The Prius C was presented in Detroit as a concept car but is very much a production reality.

It is expected to challenge the Honda Insight, which recently undercut the Prius on price, although Toyota would not say if it would be cheaper than the Insight.

Toyota said the Prius C – which stands for city – would be the most fuel-efficient ‘cordless’ or non plug-in on the market and will cost less than the regular Prius.

Toyota said it is aimed at compact car buyers interested in a vehicle with superior fuel economy at an entry price, especially young couples and singles with an interest in green driving.
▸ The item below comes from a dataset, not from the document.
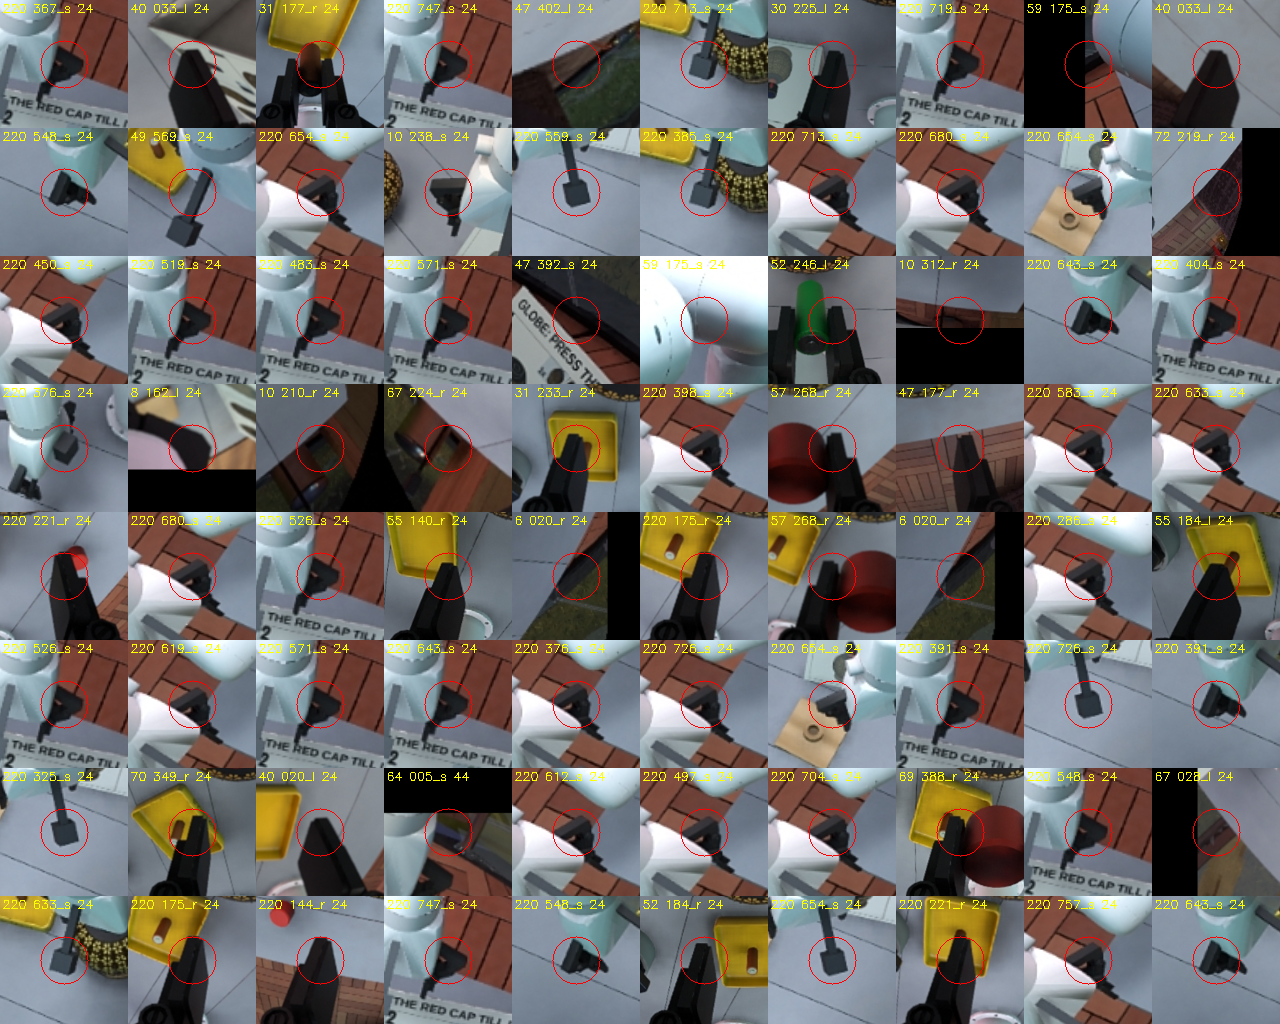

It is not yet clear whether it will run the same powertrain as the regular Prius or will have a smaller petrol engine, nor if it will run lithium-ion or nickel metal hydride batteries.

The Prius V – which stands for versatile – is based on the current Prius and uses the same powertrain, but has been stretched and consequently offers 50 per cent more interior space.

It has seating for five, a 60/40 folding rear seat that can slide back and forth, and a plastic panoramic sunroof with folding sunshades that is 40 per cent lighter than a glass equivalent.